Step 1: Model the dipole as two point poles.
A bar magnet in a field \(\vec{B}\) behaves like two magnetic poles \(+q_m\) (north) and \(-q_m\) (south) separated by the magnetic length \(2l\). Its moment is defined as \(m=q_m(2l)\).

Step 2: Write the pole forces when the axis is tilted by \(\theta\).
Each pole experiences a force of size \(q_mB\); the north-pole force points along \(\vec{B}\) and the south-pole force points opposite. The lines of action are separated, so there is no net translation, only a turning effect.

Step 3: Use the moment-of-a-couple definition directly.
For a couple, torque \(=\) magnitude of one force \(\times\) arm.

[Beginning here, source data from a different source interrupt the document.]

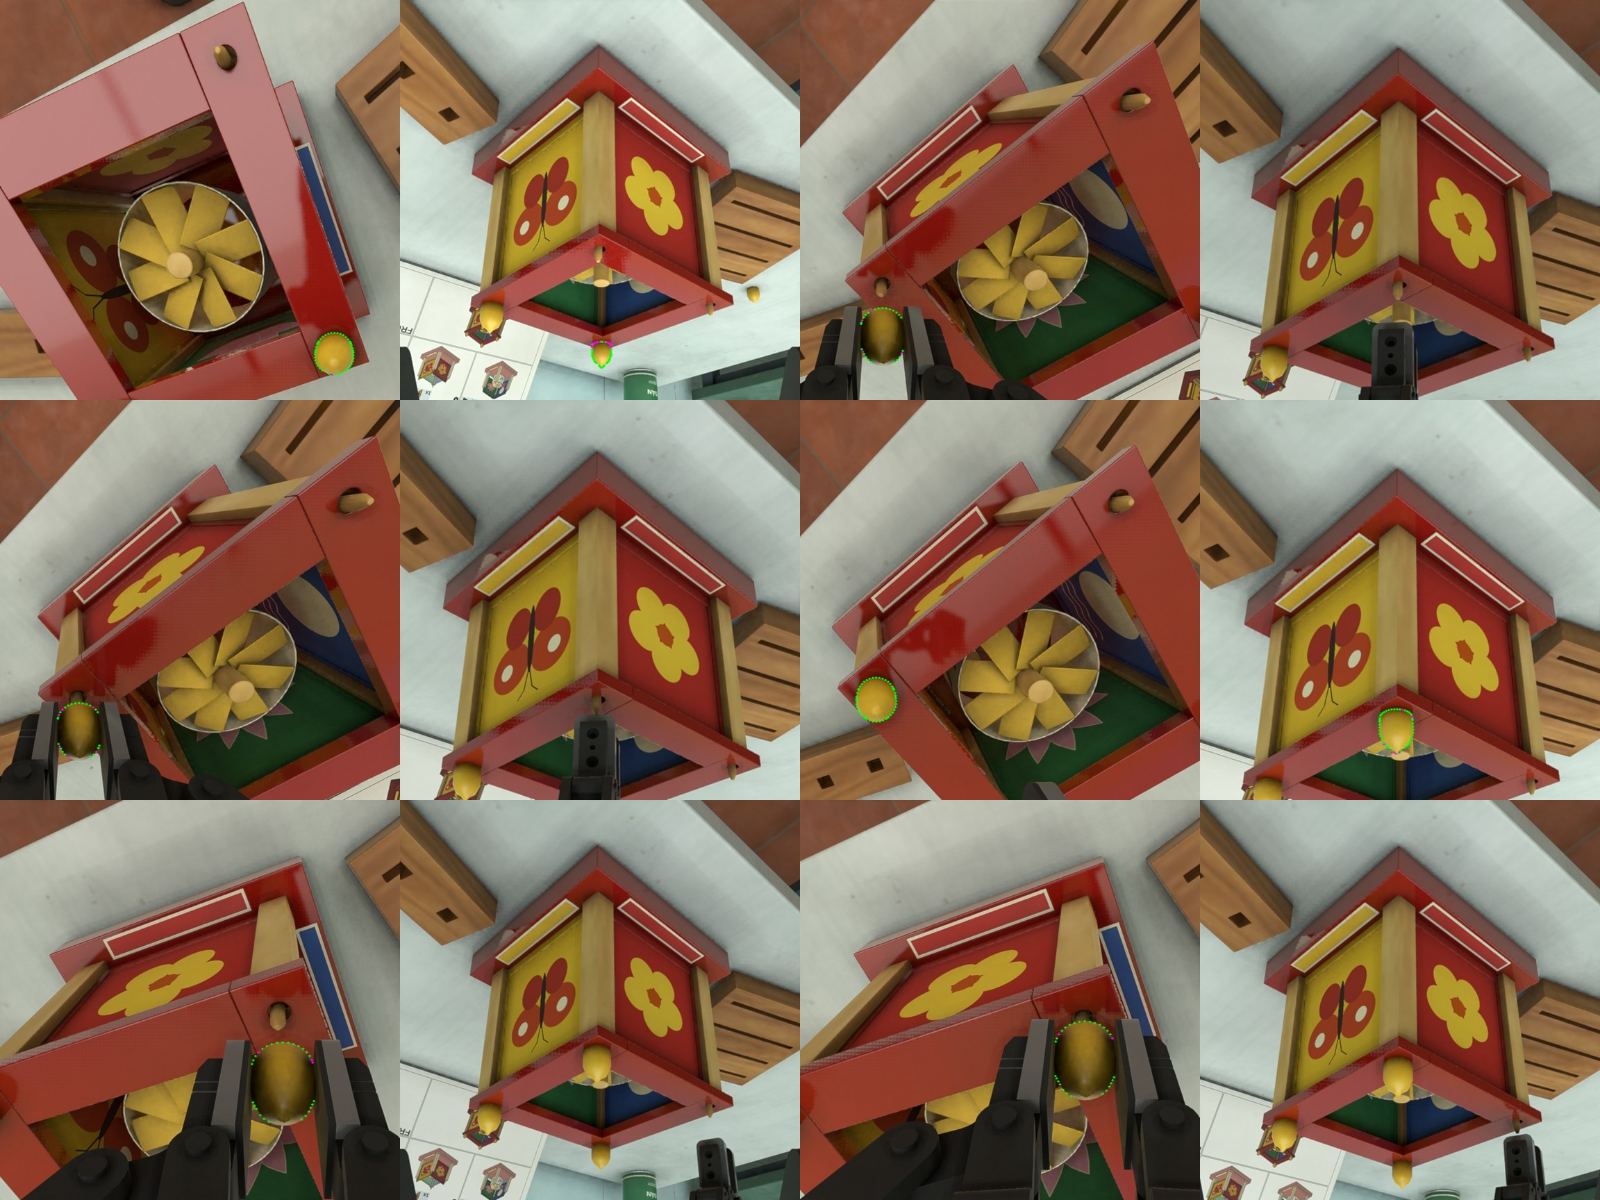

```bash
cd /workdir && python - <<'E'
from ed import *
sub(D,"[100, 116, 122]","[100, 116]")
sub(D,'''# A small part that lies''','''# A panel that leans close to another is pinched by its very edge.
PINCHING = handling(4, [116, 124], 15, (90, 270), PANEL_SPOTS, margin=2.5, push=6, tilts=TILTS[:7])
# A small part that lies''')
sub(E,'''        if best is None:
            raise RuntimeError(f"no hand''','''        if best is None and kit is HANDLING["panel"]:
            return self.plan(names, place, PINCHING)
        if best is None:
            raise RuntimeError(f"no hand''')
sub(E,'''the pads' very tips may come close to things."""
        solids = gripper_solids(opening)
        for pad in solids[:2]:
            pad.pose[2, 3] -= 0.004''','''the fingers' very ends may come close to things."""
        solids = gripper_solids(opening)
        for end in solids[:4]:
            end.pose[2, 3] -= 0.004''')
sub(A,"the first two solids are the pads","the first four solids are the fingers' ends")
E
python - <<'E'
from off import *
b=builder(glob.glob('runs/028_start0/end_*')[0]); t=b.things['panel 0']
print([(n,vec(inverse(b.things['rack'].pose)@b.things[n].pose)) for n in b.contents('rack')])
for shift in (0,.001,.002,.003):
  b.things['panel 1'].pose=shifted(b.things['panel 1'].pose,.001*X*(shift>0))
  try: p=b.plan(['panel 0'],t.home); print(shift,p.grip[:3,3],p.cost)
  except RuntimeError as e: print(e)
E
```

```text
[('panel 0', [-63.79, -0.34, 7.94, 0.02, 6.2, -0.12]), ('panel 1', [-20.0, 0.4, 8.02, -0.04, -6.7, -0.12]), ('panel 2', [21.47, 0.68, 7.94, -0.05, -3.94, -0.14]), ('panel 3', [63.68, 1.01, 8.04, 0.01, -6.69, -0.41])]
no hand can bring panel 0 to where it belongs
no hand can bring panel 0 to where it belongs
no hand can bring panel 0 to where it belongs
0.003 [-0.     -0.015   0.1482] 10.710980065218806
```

The perpendicular arm between the two lines of action is \(2l\sin\theta\), hence \[\tau = (q_mB)(2l\sin\theta) = (q_m\,2l)\,B\sin\theta.\]
Step 4: Replace \(q_m\,2l\) by \(m\).
\[\tau = mB\sin\theta,\qquad \vec{\tau}=\vec{m}\times\vec{B}.\] By the right-hand rule for \(\vec{m}\times\vec{B}\), the torque tends to rotate the dipole until \(\vec{m}\) aligns with \(\vec{B}\).

Step 5: Operational definition of \(m\).
Setting \(B=1\) unit and \(\theta=90^\circ\) gives \(\tau=m\). Therefore the magnetic dipole moment is numerically the torque required to hold the dipole at right angles to a unit magnetic field. \[\boxed{\tau = mB\sin\theta}\]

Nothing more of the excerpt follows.